= Vukovar children massacre hoax =

Atrocity propaganda case during the Yugoslav Wars

The Vukovar children massacre or Vukovar baby massacre refers to a well known case of propaganda during the Yugoslav Wars. Extensive Serbian media coverage of the unconfirmed and false story continued their practice at the time of misrepresenting the Croatian people as inherently criminal and genocidal.
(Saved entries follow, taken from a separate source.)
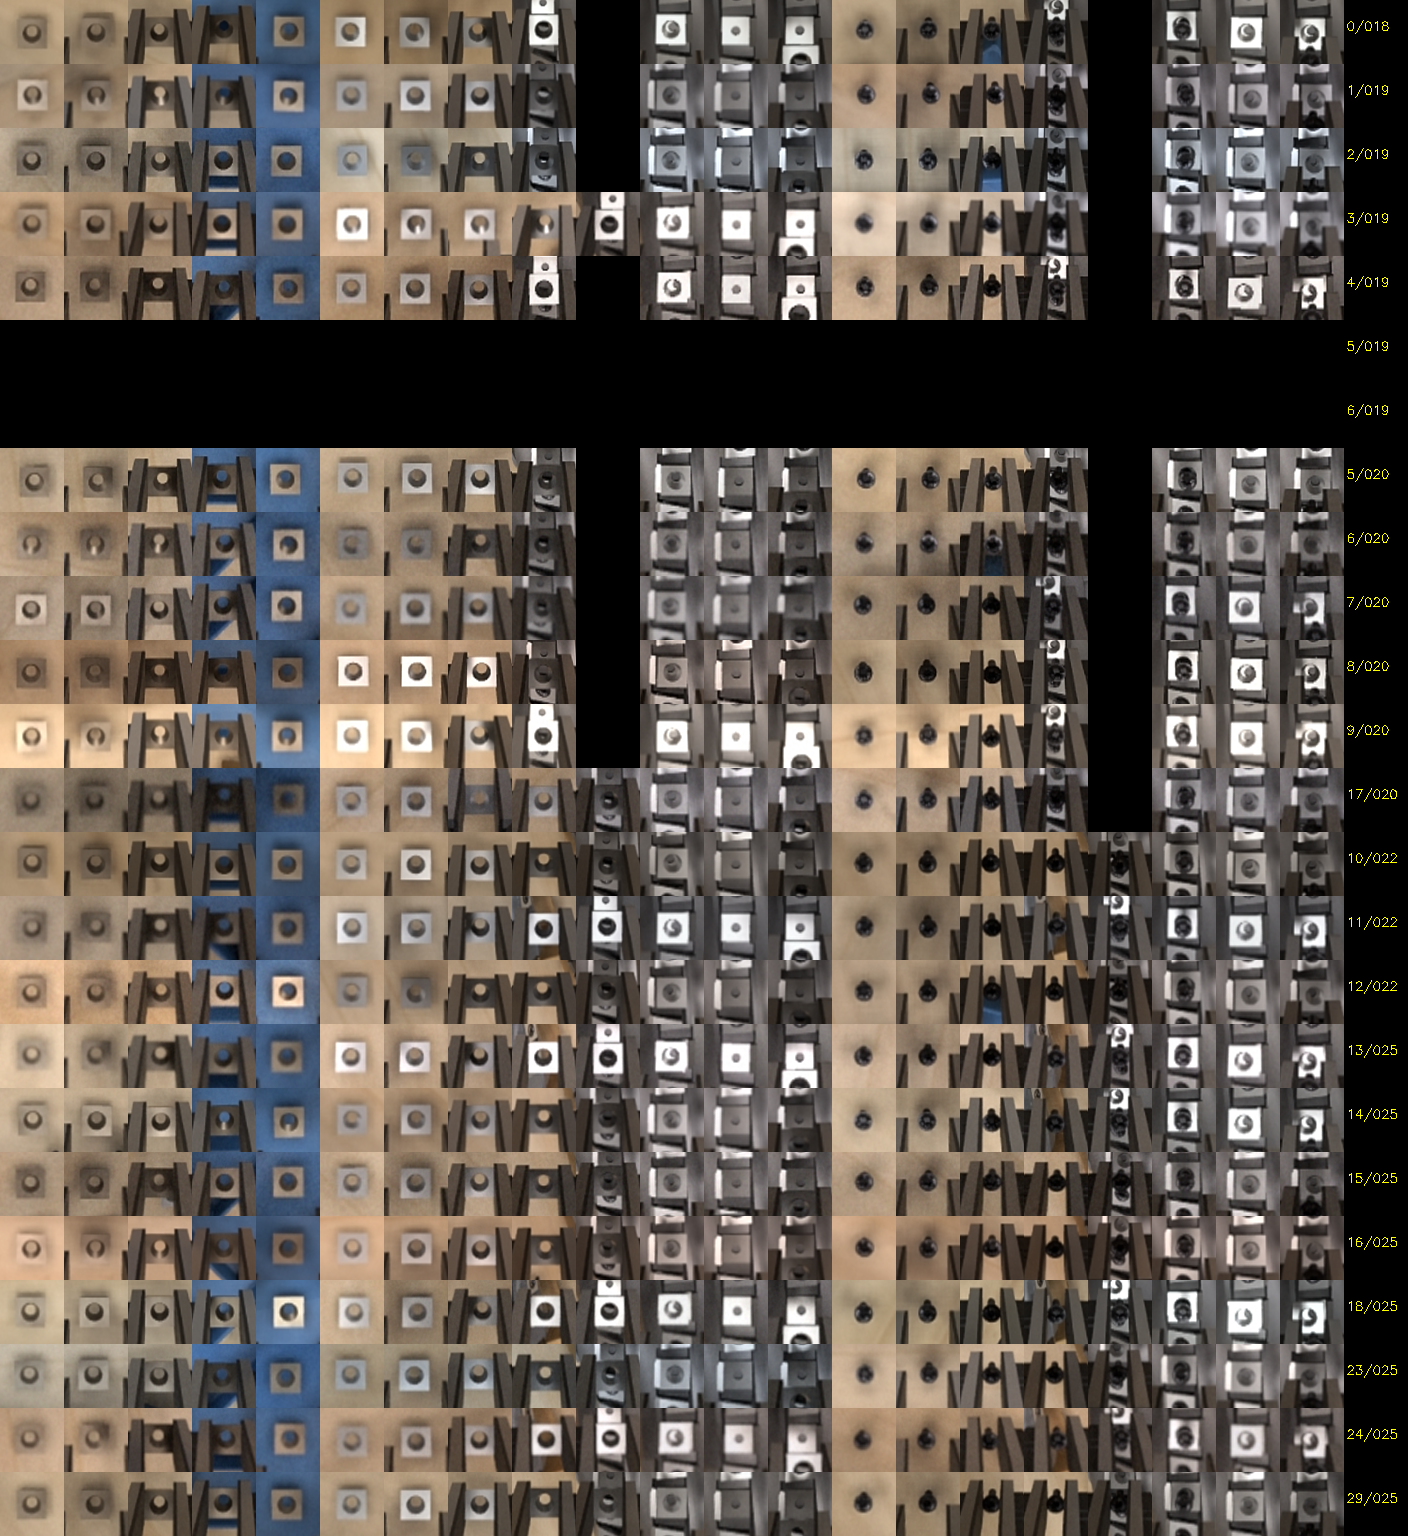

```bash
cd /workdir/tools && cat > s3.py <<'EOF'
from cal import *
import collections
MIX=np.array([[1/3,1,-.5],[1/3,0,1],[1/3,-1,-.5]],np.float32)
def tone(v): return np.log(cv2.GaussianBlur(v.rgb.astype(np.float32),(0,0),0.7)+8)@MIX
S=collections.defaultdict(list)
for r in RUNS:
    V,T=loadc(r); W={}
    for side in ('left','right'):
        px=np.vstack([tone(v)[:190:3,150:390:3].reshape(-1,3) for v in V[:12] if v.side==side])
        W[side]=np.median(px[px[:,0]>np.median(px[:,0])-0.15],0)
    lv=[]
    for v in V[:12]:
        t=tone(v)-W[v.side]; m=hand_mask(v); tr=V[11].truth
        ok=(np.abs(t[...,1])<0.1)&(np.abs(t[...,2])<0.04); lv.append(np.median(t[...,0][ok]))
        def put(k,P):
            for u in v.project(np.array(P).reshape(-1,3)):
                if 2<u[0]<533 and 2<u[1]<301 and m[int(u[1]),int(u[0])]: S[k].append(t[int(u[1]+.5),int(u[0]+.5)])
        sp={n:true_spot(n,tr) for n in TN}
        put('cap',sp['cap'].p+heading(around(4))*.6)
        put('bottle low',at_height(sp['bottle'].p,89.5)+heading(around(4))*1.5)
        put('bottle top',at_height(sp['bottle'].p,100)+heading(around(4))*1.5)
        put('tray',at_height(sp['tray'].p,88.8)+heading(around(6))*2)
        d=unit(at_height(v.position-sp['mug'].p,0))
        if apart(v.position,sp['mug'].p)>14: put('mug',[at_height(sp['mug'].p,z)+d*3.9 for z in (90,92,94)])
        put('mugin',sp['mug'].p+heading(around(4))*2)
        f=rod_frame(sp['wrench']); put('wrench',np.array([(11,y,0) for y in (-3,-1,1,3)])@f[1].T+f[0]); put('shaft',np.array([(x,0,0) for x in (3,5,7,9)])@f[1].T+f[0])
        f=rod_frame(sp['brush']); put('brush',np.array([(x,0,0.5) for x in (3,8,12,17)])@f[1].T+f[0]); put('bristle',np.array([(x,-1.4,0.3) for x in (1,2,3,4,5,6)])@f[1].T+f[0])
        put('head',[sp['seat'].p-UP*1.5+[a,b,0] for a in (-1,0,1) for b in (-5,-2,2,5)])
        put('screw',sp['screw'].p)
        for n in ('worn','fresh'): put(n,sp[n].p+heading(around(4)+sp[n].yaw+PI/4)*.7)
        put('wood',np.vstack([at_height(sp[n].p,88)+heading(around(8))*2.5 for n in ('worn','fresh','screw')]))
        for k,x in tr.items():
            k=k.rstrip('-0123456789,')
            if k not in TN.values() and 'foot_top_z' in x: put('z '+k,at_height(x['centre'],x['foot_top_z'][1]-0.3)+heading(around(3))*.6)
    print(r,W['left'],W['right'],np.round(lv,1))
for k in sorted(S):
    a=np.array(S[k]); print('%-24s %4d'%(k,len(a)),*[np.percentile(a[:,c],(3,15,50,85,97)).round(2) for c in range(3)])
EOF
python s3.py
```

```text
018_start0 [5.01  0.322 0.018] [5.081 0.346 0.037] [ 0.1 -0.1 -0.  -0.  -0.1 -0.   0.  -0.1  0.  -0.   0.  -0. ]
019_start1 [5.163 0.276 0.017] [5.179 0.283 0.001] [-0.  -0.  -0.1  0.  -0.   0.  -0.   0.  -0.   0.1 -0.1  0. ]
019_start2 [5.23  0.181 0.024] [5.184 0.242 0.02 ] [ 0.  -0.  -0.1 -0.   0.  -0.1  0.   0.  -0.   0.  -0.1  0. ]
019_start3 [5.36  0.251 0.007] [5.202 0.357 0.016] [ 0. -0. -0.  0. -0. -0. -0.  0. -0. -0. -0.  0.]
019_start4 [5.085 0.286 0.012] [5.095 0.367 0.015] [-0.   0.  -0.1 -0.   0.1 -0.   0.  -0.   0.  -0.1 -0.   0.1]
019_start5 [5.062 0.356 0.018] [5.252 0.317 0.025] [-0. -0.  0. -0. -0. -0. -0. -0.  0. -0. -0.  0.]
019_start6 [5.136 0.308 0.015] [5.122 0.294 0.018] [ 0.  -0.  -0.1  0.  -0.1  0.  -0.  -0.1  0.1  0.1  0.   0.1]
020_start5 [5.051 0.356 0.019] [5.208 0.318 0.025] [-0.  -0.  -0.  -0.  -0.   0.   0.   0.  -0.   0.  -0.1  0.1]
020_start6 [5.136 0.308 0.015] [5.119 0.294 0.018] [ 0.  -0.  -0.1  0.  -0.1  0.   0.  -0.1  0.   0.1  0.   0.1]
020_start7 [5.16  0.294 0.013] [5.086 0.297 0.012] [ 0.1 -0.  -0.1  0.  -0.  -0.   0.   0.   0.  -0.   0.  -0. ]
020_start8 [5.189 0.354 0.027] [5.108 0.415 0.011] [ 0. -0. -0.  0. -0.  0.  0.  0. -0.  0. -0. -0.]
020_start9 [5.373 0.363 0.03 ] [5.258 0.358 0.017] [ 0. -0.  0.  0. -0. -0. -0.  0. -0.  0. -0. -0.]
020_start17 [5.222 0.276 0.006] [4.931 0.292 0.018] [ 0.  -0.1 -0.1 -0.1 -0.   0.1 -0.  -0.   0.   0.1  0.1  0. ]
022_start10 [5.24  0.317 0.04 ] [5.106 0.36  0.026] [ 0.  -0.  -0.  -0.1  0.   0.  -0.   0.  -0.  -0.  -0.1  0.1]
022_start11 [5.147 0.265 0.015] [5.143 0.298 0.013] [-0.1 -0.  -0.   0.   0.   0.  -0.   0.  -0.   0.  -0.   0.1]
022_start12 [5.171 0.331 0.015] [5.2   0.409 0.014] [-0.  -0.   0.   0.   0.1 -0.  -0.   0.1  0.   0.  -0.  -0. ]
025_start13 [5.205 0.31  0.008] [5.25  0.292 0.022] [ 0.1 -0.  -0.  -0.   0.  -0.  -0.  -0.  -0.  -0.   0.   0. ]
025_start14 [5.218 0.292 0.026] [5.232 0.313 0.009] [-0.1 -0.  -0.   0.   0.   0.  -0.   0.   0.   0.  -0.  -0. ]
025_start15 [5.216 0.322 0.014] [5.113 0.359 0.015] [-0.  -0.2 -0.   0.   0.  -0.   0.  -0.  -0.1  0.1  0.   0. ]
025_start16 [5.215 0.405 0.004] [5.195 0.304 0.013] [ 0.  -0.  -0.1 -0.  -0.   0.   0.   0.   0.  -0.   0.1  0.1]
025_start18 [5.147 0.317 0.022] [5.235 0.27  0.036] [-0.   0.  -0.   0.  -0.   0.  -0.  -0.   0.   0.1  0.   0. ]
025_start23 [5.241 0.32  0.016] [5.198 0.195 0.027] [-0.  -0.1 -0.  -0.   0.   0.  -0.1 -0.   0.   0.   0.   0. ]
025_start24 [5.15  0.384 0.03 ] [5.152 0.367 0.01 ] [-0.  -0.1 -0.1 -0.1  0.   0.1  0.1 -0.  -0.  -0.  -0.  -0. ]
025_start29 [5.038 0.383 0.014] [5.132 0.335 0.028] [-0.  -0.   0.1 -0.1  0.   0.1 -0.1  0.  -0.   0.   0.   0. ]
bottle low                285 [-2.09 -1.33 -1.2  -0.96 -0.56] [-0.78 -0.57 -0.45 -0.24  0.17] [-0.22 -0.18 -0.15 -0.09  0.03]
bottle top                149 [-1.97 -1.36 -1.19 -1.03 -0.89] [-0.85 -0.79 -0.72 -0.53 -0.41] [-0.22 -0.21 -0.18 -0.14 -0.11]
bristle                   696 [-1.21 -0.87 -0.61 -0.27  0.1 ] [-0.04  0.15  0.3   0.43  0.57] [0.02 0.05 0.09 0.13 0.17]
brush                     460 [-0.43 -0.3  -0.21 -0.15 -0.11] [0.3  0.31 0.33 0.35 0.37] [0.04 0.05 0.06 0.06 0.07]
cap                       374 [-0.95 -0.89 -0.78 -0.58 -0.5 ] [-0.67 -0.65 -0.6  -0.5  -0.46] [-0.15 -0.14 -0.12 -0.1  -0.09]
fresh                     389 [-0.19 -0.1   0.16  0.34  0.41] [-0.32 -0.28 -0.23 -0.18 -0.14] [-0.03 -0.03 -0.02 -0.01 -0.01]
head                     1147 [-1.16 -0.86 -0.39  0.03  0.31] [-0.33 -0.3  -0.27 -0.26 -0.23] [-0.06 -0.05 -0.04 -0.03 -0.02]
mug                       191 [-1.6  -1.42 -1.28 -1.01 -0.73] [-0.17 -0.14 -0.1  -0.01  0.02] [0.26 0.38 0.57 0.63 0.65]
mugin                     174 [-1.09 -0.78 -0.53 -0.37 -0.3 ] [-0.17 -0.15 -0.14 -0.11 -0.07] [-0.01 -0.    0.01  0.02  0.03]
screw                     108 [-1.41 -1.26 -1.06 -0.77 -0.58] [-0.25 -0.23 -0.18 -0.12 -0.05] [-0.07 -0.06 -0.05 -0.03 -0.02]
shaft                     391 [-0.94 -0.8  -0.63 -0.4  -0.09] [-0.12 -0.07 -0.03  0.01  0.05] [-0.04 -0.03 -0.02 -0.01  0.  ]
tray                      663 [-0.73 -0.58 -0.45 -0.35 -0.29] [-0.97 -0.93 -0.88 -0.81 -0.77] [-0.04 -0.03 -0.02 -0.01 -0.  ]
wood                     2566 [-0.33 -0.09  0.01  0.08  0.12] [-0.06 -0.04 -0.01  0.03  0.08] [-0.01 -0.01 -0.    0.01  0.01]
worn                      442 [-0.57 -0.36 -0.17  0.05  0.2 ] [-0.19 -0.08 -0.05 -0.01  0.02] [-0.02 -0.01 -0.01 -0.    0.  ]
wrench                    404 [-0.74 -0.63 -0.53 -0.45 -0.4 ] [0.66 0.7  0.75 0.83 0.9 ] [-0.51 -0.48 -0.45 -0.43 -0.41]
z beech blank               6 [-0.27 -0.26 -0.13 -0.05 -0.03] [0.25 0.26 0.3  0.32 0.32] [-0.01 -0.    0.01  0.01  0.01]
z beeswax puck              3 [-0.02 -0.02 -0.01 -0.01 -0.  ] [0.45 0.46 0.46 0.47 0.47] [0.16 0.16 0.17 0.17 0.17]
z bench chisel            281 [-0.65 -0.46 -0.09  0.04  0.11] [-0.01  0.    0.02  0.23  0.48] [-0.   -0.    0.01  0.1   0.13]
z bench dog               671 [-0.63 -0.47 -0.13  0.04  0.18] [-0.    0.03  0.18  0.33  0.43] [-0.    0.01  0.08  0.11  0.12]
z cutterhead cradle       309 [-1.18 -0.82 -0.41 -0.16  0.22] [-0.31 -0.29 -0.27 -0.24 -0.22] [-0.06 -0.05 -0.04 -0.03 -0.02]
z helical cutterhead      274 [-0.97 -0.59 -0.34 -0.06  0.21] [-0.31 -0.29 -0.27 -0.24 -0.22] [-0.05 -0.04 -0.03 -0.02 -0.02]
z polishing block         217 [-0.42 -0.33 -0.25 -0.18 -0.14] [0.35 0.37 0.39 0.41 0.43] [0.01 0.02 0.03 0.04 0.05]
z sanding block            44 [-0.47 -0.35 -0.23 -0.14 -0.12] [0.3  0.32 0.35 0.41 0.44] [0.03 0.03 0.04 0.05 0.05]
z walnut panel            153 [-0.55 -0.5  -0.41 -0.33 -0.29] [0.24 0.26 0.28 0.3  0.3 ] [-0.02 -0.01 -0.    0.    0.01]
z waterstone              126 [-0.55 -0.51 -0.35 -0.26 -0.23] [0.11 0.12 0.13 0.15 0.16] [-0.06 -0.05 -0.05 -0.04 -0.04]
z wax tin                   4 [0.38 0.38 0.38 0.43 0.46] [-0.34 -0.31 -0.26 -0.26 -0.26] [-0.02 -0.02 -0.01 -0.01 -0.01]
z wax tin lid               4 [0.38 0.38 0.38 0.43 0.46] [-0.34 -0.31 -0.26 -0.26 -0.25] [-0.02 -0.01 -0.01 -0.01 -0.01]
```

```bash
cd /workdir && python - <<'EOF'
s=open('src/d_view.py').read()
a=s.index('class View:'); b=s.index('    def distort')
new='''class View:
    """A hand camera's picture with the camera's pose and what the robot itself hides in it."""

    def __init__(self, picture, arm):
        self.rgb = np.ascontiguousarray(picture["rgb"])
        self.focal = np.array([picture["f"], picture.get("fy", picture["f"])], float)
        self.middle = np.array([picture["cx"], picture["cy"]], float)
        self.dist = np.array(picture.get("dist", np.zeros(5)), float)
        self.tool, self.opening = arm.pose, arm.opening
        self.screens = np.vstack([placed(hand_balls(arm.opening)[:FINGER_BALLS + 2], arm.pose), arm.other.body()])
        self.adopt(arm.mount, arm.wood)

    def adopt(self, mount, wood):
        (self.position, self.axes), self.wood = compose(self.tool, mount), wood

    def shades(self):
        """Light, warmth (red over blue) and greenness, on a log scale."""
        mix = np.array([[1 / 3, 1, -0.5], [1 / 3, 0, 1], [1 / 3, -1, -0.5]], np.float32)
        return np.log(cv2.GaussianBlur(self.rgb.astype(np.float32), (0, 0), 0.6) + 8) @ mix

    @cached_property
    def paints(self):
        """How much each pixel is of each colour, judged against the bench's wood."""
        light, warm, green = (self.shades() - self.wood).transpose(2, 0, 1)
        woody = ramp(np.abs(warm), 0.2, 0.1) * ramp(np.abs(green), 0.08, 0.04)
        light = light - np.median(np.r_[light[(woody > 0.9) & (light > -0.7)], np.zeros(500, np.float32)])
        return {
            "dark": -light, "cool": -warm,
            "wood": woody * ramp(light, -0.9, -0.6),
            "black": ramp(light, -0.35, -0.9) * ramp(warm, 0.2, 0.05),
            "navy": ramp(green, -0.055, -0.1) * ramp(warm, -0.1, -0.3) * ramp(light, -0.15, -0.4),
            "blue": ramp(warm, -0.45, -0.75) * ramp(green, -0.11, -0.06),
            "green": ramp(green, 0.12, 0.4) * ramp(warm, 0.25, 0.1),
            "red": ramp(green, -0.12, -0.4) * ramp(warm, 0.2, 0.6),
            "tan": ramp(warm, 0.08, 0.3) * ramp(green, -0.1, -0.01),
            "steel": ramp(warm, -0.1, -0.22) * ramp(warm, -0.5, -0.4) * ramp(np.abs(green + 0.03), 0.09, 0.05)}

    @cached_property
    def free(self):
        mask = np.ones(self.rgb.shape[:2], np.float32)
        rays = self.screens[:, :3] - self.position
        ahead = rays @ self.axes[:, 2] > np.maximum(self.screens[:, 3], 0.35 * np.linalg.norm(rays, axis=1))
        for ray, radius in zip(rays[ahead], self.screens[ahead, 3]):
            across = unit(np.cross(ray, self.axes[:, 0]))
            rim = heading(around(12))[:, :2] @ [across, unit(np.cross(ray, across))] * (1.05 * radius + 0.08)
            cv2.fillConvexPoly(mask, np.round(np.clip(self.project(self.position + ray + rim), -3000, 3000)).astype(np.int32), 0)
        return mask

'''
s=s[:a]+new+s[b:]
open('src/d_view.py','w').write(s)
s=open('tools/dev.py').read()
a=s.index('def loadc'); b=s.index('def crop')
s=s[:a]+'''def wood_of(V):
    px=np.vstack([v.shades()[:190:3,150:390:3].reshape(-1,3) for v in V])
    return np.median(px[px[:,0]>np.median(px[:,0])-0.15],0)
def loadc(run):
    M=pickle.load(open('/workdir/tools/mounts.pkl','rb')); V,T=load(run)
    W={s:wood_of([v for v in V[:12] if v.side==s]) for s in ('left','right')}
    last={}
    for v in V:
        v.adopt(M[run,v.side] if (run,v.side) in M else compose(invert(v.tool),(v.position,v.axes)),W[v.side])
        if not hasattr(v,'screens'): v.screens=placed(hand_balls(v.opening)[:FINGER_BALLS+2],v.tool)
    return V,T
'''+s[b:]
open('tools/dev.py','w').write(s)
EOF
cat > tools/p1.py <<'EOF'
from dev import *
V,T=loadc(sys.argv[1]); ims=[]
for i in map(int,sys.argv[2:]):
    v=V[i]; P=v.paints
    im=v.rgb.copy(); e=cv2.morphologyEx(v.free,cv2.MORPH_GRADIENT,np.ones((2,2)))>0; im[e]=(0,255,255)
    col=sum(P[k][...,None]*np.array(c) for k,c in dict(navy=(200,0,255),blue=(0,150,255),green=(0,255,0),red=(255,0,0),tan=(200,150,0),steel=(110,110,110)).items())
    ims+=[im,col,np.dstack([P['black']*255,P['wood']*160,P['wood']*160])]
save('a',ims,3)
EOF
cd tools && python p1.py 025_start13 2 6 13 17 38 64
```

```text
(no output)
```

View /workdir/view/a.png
Two days after the Battle of Vukovar had ended, on 20 November 1991, Reuters reported that 41 Serb babies had been murdered in the city during the battle. The report quoted Goran Mikić, freelance photographer in the area who supplied pictures for Reuters, told Reuters and the Radio Television of Serbia (RTS) that he had seen and counted bodies of 41 children between the ages of five and seven slaughtered in a school in Borovo Naselje, and added he was told by Yugoslav Army soldiers that the children were Serbs killed by Croatian soldiers. Although Reuters retracted the report a day later, based on his admission that he neither saw nor counted the bodies, the news made headlines in Serbia, where it was used to promote the importance of the "defense of Serb hearths" in Croatia.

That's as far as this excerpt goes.